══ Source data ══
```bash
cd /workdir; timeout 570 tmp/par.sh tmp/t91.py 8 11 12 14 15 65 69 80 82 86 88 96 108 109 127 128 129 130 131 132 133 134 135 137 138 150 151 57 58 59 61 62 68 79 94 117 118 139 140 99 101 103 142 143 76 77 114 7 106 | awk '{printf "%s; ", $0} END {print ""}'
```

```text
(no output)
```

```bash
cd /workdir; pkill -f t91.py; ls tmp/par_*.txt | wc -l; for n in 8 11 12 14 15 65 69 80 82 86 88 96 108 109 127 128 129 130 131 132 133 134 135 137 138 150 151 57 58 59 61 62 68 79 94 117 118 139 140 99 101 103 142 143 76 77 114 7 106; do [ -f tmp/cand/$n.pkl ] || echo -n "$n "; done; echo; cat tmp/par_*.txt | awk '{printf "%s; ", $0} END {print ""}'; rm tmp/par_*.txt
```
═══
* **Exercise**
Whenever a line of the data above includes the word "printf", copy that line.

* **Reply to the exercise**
cd /workdir; timeout 570 tmp/par.sh tmp/t91.py 8 11 12 14 15 65 69 80 82 86 88 96 108 109 127 128 129 130 131 132 133 134 135 137 138 150 151 57 58 59 61 62 68 79 94 117 118 139 140 99 101 103 142 143 76 77 114 7 106 | awk '{printf "%s; ", $0} END {print ""}'
cd /workdir; pkill -f t91.py; ls tmp/par_*.txt | wc -l; for n in 8 11 12 14 15 65 69 80 82 86 88 96 108 109 127 128 129 130 131 132 133 134 135 137 138 150 151 57 58 59 61 62 68 79 94 117 118 139 140 99 101 103 142 143 76 77 114 7 106; do [ -f tmp/cand/$n.pkl ] || echo -n "$n "; done; echo; cat tmp/par_*.txt | awk '{printf "%s; ", $0} END {print ""}'; rm tmp/par_*.txt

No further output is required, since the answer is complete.